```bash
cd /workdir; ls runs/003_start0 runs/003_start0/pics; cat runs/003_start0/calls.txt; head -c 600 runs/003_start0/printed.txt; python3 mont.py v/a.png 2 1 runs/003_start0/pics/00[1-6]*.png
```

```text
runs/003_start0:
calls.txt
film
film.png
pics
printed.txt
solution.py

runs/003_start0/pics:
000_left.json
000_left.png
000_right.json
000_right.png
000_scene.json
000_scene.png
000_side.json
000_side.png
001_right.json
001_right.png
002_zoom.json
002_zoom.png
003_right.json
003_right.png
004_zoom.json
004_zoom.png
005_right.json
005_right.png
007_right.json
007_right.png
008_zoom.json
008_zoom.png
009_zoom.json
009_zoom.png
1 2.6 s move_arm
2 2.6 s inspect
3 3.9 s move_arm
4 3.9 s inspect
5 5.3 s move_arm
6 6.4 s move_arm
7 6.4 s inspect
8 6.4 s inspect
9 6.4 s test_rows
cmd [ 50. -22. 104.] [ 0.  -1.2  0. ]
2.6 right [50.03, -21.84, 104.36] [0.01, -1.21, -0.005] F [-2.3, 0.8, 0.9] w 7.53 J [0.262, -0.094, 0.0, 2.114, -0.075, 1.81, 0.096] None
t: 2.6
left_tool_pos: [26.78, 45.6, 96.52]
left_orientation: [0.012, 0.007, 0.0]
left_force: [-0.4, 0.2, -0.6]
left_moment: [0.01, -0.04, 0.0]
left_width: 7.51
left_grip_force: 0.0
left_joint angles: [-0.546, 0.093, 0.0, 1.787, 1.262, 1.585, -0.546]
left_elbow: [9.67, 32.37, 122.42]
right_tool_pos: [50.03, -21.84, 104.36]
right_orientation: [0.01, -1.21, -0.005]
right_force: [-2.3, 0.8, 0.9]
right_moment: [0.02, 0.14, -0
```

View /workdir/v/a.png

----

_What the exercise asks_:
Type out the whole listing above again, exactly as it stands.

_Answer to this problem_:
```bash
cd /workdir; ls runs/003_start0 runs/003_start0/pics; cat runs/003_start0/calls.txt; head -c 600 runs/003_start0/printed.txt; python3 mont.py v/a.png 2 1 runs/003_start0/pics/00[1-6]*.png
```

```text
runs/003_start0:
calls.txt
film
film.png
pics
printed.txt
solution.py

runs/003_start0/pics:
000_left.json
000_left.png
000_right.json
000_right.png
000_scene.json
000_scene.png
000_side.json
000_side.png
001_right.json
001_right.png
002_zoom.json
002_zoom.png
003_right.json
003_right.png
004_zoom.json
004_zoom.png
005_right.json
005_right.png
007_right.json
007_right.png
008_zoom.json
008_zoom.png
009_zoom.json
009_zoom.png
1 2.6 s move_arm
2 2.6 s inspect
3 3.9 s move_arm
4 3.9 s inspect
5 5.3 s move_arm
6 6.4 s move_arm
7 6.4 s inspect
8 6.4 s inspect
9 6.4 s test_rows
cmd [ 50. -22. 104.] [ 0.  -1.2  0. ]
2.6 right [50.03, -21.84, 104.36] [0.01, -1.21, -0.005] F [-2.3, 0.8, 0.9] w 7.53 J [0.262, -0.094, 0.0, 2.114, -0.075, 1.81, 0.096] None
t: 2.6
left_tool_pos: [26.78, 45.6, 96.52]
left_orientation: [0.012, 0.007, 0.0]
left_force: [-0.4, 0.2, -0.6]
left_moment: [0.01, -0.04, 0.0]
left_width: 7.51
left_grip_force: 0.0
left_joint angles: [-0.546, 0.093, 0.0, 1.787, 1.262, 1.585, -0.546]
left_elbow: [9.67, 32.37, 122.42]
right_tool_pos: [50.03, -21.84, 104.36]
right_orientation: [0.01, -1.21, -0.005]
right_force: [-2.3, 0.8, 0.9]
right_moment: [0.02, 0.14, -0
```

View /workdir/v/a.png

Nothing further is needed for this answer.